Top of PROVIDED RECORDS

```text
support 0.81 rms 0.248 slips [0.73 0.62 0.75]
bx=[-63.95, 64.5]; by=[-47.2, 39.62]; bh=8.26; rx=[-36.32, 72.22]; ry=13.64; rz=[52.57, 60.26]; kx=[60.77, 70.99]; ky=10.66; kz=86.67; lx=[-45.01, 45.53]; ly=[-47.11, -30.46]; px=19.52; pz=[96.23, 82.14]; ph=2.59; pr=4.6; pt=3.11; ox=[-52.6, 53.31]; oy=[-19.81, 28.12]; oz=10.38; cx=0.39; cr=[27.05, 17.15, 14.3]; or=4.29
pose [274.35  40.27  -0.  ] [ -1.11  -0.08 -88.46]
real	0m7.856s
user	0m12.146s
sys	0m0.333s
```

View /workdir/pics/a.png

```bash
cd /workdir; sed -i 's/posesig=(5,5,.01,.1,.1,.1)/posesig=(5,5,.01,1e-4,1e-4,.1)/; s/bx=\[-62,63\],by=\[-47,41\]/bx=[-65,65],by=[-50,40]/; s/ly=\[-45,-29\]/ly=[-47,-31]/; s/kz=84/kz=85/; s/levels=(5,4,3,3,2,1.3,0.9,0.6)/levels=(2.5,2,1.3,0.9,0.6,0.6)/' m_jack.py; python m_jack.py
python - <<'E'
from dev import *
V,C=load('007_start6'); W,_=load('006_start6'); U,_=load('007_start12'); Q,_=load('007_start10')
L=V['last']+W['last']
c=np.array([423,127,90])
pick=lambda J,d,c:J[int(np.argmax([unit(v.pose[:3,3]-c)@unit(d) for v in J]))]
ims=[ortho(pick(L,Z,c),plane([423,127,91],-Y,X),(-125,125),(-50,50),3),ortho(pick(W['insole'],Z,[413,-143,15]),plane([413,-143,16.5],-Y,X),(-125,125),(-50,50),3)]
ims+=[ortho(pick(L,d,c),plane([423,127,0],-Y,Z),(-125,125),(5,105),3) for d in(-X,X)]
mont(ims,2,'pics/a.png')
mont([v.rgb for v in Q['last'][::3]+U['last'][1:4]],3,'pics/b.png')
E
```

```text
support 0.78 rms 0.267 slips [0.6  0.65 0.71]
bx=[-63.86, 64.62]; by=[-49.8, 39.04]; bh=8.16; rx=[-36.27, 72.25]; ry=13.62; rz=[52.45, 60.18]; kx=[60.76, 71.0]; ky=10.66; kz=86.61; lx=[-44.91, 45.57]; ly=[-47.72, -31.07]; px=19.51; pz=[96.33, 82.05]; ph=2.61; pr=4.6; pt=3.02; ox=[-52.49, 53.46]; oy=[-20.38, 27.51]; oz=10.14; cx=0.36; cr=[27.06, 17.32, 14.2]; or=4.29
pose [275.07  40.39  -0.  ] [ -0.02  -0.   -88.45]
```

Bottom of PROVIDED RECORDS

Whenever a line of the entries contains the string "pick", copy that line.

pick=lambda J,d,c:J[int(np.argmax([unit(v.pose[:3,3]-c)@unit(d) for v in J]))]
ims=[ortho(pick(L,Z,c),plane([423,127,91],-Y,X),(-125,125),(-50,50),3),ortho(pick(W['insole'],Z,[413,-143,15]),plane([413,-143,16.5],-Y,X),(-125,125),(-50,50),3)]
ims+=[ortho(pick(L,d,c),plane([423,127,0],-Y,Z),(-125,125),(5,105),3) for d in(-X,X)]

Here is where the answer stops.